Partners largely defined “success” not as the eradication of existing misinformation, but the widespread propagation of fact-checks that would, ultimately, prevent misinformation from having political power. One partner thought Facebook should “put fake news in a ghetto—they’ve got to go, they can’t be intermixed with the newsfeed. Put them somewhere where it’s clear that they’re not real. This means Facebook admitting they’re a media company, not a tech company.”

Others agreed but cautioned that “Facebook’s a private company [with] the ability to set rules and policies and take action they want to” and that they did not think websites should be banned from Facebook because someone’s “motivation for sharing might be complicated. . .and [we] don’t want to police the internet.” Still others echoed this perspective, saying that it’s sufficient that “our fact-check is attached [to a disputed story on Facebook] so people know to think about it as they share. . .As a First Amendment supporter I find that cool.”

One partner departed significantly from the majority and argued for much more fundamental, existential change. Questioning the partnership’s ability to regulate itself, they said “Facebook needed a [regulation] team from the outside. . .It needs an outside government to monitor them. . .Break up the company, they should not be going into news.” While this type of foundational critique was rare, it echoes the critiques levied against the company by academics and activists who suggest that the critical question is not whether platforms like Facebook successfully fight misinformation or follow the right metrics of success; rather this partner argued for a far more radical intervention that would limit Facebook’s reach and power.

There is a diversity of perspectives on the partnership’s success and impact, from tacit acceptance of Facebook’s power and the need to outsource fact-checking judgment, to radical rejection of the platform and an existential critique of its ability to function responsibly in this space.

Change management

The final dynamic I consistently heard about from partners concerned the management of the partnership itself. While several partners expressed repeated appreciation for Facebook’s attention to their work, to the phenomenon of misinformation, and for the platform’s providing resources that allowed them to hire staff and grow their capacities, none of the members was satisfied with the partnership’s current state.
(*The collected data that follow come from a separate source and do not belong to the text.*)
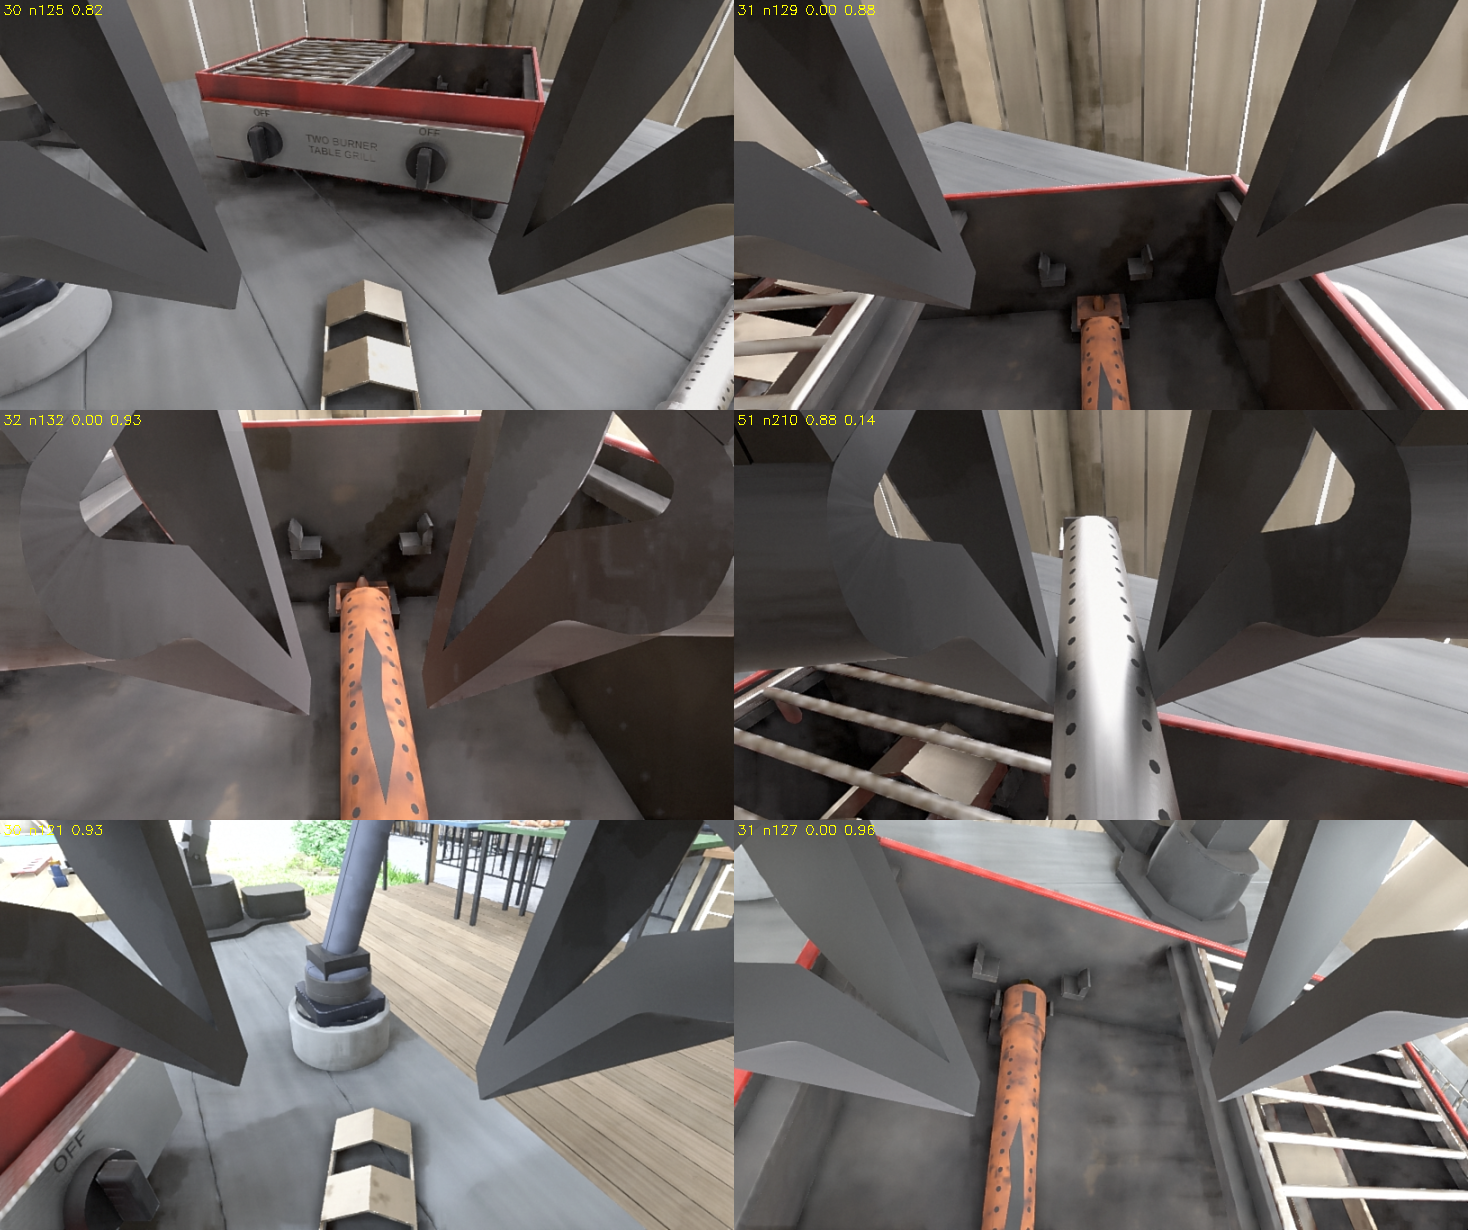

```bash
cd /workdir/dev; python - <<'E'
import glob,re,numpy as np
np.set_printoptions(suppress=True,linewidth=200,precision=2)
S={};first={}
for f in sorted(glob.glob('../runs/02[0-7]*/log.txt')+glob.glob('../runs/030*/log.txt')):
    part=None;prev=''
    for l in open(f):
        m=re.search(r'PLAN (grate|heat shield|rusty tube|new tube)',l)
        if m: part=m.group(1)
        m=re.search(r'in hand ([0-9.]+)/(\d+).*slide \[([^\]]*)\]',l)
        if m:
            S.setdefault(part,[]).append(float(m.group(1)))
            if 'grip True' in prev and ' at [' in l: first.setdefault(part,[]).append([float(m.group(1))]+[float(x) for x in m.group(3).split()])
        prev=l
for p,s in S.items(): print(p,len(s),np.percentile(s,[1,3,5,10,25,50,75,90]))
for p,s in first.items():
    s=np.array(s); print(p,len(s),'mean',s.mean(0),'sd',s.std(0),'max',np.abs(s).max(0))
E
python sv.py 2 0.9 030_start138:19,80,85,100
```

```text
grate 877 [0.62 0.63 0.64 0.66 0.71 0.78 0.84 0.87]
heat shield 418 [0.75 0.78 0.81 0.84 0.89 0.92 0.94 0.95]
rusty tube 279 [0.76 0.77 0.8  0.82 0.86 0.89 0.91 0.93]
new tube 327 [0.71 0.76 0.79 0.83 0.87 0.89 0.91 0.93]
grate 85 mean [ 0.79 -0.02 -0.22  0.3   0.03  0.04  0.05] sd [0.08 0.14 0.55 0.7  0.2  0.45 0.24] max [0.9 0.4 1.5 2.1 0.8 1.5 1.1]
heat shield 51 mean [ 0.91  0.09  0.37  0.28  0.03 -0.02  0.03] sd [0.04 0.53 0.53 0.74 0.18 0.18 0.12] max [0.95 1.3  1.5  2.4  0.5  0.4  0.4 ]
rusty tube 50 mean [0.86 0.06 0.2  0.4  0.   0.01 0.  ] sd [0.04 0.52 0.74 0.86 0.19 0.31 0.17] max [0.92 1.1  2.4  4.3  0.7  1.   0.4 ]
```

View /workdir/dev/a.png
Several critiqued Facebook’s repeated promises that it would hold regular summits, have detailed meetings with partners, and share metrics data and infrastructure specifics. One partner who expressed little dissatisfaction beyond a desire to know more about the impact of fact-checking essentially said that, except for information exchanged through the dashboard, the partnership was virtually non-existent: “I don’t have much back and forth. I don’t really hear from them.” While more recent moves by the company may alleviate some of these concerns—a roundtable with Facebook and the partners was held in February—complaints about the company’s responsiveness were widespread during the period of time these interviews were conducted.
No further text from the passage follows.